Speaker
Description
Detectability of the $r$-mode gravitational-wave signal depends on the interplay between the mode amplification by the CFS instability and its damping by dissipative mechanisms, operating in the stellar matter. Those stellar parameters - usually, the angular velocity, $\Omega$, and redshifted temperature, $T^\infty$, - for which the mode is unstable, define the $r$-mode instability window. We revisit this problem in nonbarotropic neutron stars, accounting for the previously overlooked relativistic $r$-mode nonanalytic behavior (in $\Omega$) and enhanced energy dissipation due to diffusion in superconducting stellar matter.
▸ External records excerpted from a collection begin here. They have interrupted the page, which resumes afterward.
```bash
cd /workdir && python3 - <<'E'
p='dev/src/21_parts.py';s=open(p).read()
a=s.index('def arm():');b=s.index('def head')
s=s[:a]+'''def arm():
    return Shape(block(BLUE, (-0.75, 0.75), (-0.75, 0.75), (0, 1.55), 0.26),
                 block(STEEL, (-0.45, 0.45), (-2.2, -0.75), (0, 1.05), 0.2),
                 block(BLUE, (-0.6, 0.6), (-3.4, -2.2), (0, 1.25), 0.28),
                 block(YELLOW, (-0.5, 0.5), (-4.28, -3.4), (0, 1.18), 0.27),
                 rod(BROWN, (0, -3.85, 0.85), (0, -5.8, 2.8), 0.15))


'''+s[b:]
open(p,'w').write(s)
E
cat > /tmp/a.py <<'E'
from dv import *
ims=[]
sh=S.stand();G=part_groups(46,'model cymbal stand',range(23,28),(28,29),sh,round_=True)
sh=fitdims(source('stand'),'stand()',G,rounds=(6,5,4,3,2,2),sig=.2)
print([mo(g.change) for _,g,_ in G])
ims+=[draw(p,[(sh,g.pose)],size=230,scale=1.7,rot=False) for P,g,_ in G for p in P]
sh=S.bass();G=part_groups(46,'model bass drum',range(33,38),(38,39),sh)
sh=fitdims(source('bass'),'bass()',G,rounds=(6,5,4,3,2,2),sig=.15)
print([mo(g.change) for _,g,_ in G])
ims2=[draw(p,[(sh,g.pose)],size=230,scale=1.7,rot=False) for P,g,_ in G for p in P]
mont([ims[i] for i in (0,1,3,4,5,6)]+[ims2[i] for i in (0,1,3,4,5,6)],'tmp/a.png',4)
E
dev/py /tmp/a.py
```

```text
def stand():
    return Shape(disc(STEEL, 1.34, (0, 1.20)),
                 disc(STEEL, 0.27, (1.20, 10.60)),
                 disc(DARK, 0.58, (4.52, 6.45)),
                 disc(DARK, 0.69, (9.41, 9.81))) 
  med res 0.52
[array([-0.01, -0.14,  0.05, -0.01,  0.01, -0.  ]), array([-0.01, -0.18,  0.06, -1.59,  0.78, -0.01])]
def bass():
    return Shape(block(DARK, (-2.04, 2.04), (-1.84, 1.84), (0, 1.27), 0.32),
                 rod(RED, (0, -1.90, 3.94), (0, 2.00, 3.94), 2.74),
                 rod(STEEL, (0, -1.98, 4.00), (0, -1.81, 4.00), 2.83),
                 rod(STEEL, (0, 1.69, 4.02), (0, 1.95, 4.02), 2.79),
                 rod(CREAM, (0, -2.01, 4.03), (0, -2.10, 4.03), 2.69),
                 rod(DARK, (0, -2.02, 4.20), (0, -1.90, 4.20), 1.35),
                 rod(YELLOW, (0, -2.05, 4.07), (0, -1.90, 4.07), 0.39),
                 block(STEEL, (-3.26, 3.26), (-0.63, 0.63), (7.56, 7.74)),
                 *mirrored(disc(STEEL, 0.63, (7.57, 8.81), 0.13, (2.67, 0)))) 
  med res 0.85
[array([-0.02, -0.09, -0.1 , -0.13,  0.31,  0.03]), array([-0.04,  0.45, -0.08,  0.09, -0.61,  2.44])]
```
We show that, at slow rotation rates, relativistic $r$-modes are amplified by the CFS instability weaker than Newtonian ones, while their viscous and diffusive dissipation is, instead, significantly more efficient. At realistic rotation rates relativistic and Newtonian $r$-mode amplification by CFS mechanism and damping by shear viscosity become comparable, while the relativistic mode damping by diffusion and bulk viscosity remain significantly stronger than nonrelativistic ones. As a result, accounting simultaneously for diffusion and relativistic $r$-mode nonanalyticity drastically changes the $r$-mode instability window as compared to the Newtonian one. This effect is of paramount importance for the interpretation of the future gravitational-wave observations and understanding of the $r$-mode physics in general.